Another study in France published this week in the International Journal of Antimicrobial Agents described the treatment of 42 patients hospitalized with COVID-19, 26 of who received Hydroxychloroquine, and 16 of whom received routine care. Of the 20 patients who took the antimalarial and completed the study, six also received the antibiotic azithromycin. All six of these patients were free of SARS-CoV-2 by the fifth-day post-treatment, while seven of 14 patients who took Hydroxychloroquine alone were negative for the virus, and two of 16 control patients were no longer infected.
Finally, Hydroxychloroquine is among the four treatments tested in an international “mega” clinical trial, announced on Wednesday by the World Health Organization (WHO), and the U.K. has added Hydroxychloroquine to its list of medicines under export controls. This study is referred to as SOLIDARITY. Overall, more extensive clinical trials will be necessary to determine how effective the drug is.
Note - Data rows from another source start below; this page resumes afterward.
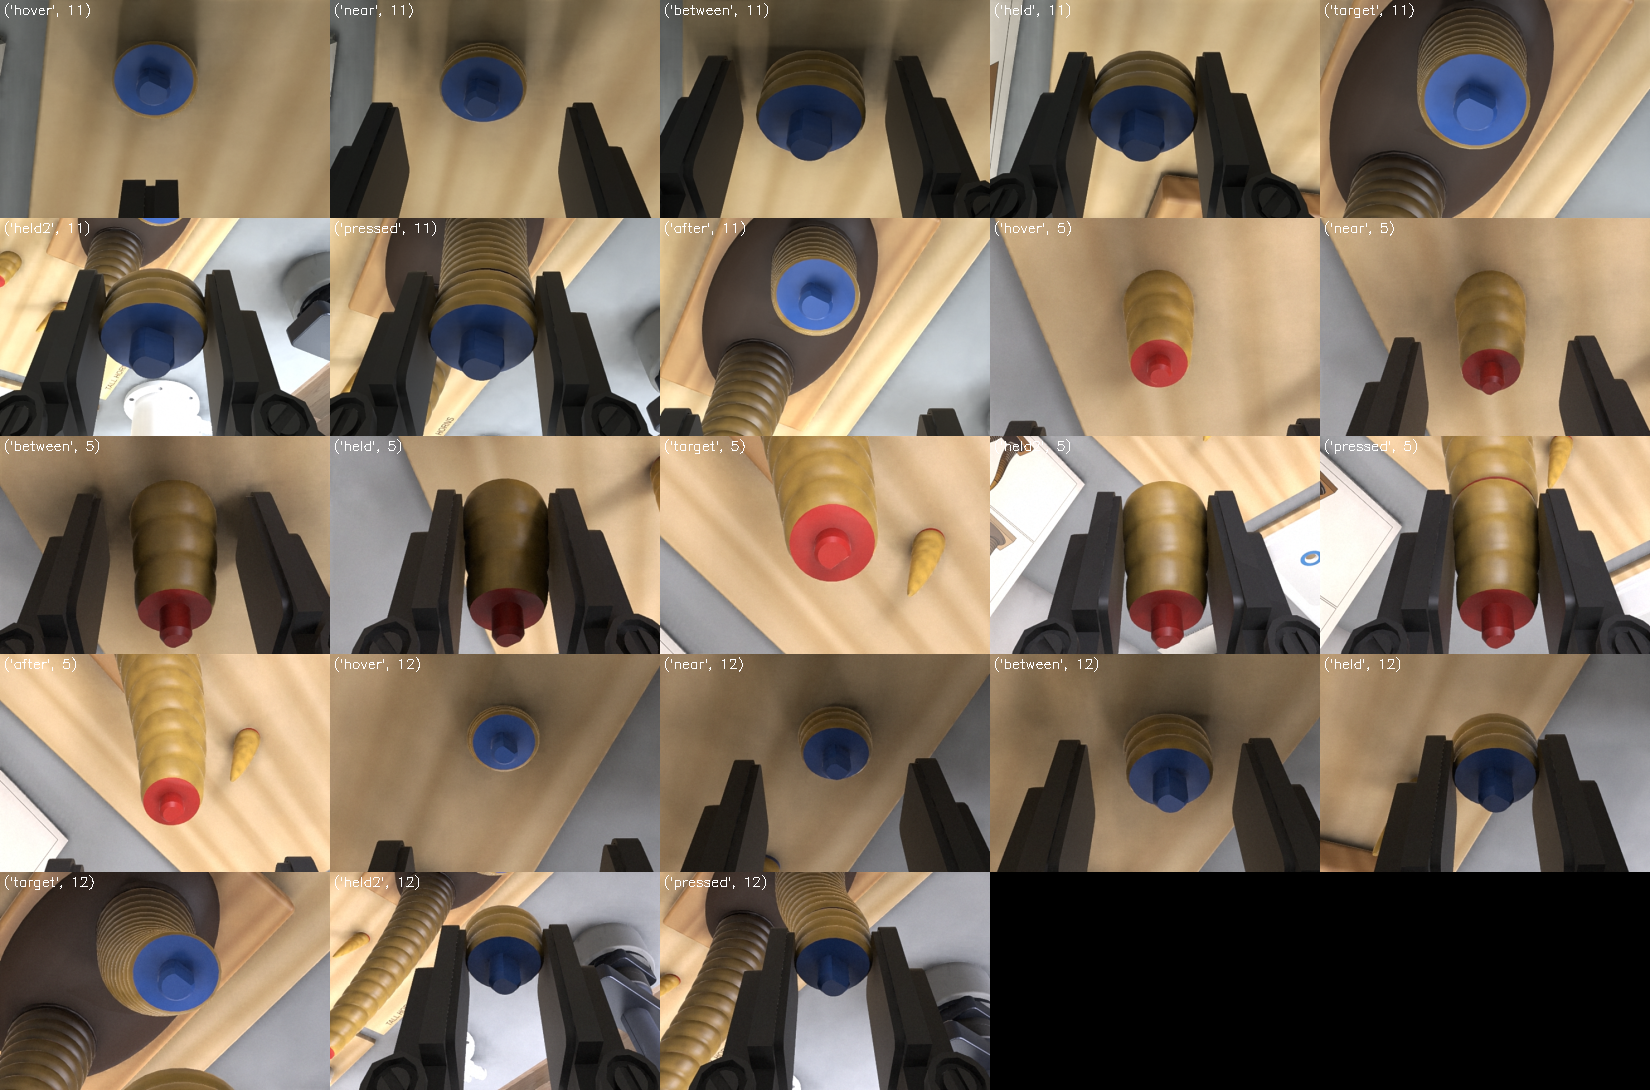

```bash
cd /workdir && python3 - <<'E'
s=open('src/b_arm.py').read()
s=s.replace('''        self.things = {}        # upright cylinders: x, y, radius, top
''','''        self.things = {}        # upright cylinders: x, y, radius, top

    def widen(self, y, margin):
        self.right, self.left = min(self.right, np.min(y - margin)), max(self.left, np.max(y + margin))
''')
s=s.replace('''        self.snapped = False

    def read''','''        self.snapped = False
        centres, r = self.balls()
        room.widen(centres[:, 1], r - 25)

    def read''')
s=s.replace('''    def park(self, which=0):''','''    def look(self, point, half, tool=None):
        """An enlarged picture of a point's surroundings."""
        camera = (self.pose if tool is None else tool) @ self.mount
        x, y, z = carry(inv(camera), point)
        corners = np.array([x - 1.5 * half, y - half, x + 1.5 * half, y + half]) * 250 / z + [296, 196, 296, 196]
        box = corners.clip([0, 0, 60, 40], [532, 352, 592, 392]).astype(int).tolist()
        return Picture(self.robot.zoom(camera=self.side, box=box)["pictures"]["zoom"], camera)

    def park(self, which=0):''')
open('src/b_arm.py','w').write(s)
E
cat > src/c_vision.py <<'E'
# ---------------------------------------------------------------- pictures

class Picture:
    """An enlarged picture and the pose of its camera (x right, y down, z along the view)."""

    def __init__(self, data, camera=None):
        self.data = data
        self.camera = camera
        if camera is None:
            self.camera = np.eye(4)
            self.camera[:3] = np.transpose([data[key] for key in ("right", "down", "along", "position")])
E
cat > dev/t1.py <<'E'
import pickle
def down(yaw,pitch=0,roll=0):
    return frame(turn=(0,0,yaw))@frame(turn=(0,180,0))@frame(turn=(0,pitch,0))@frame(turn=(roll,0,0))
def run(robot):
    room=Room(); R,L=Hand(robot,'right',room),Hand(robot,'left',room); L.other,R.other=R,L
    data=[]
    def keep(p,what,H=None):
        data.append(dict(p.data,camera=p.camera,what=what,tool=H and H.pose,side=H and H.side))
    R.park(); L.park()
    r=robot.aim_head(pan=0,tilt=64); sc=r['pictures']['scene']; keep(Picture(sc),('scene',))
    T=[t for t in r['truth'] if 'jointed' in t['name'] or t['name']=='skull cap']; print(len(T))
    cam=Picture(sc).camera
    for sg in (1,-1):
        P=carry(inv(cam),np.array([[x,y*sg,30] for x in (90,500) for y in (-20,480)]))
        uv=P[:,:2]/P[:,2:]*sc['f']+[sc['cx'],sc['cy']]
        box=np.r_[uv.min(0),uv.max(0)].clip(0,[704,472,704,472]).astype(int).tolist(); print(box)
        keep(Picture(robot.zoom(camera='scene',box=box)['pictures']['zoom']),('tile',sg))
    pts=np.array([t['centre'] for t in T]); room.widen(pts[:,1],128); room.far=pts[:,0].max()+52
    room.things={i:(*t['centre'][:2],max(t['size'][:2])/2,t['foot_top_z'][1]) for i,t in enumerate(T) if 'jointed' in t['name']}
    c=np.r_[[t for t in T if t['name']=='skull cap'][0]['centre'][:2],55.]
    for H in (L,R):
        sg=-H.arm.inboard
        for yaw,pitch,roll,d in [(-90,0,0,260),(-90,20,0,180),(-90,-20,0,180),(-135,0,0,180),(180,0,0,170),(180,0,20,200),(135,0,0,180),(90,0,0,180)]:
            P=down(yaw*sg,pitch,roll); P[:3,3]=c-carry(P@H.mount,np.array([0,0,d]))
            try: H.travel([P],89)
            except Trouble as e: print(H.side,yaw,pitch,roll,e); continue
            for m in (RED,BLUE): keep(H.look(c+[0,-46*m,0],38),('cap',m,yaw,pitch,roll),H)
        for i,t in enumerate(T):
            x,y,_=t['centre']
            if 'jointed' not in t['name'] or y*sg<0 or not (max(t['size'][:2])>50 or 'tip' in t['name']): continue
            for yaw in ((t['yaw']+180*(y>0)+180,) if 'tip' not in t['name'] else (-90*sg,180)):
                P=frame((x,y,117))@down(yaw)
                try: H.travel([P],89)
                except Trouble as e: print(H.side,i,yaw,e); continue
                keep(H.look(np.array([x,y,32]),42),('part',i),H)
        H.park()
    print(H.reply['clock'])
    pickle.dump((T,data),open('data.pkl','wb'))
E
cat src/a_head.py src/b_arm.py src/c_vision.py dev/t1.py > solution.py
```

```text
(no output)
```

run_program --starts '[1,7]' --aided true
What About Accessibility? Good News and Bad News
Fortunately, however, Israeli generic drug giant Teva has announced that it will provide ten million doses of Hydroxychloroquine to U.S. hospitals free of charge. Additionally, the pharmaceutical company Bayer donated three million tablets to the federal government, and Novartis, Mylan, and Teva are moving to follow suit.
What Happens Next?
Doctors in the U.S. have wide latitude to prescribe drugs “off-label,” meaning for conditions beyond their initial FDA approval. Doctors still have the liberty to mandate it in view for this purpose, given the fact that it has a good chance of at least improving the condition.
And this just in: The FDA is on the cusp of designating the drug for Expanded Access, or “compassionate use,” to address the novel coronavirus (COVID-19) pandemic, according to FDA Commissioner Stephen Hahn, MD, and President Donald Trump (Coronavirus Task Force. White House Press Conference. Presented: March 19, 2020. Accessed March 19, 2020.) Expanded Access allows patients with severe or life-threatening cases of the virus to have access to them as investigational medicinal products, in the framework of “compassionate use.”
Dr. Ingendaay Weighs In
Hydroxychloroquine holds excellent potential in at least decreasing the intensity of the progression of this disease. While we don’t have all the information we need yet to consider this a 100% effective treatment, we are not taking much of a risk in allowing patients access to this course of treatment. The risk is minimal, the potential benefit now unmeasurable.
It certainly looks like the risk versus benefit ratio is rapidly tipping toward benefit. The risk of not giving this medication a chance vastly outweighs the risk of causing any side effects, especially since this drug is generally well-tolerated, especially for a short course. As a physician, I would highly recommend giving any patient with COVID 19 the chance to benefit from it.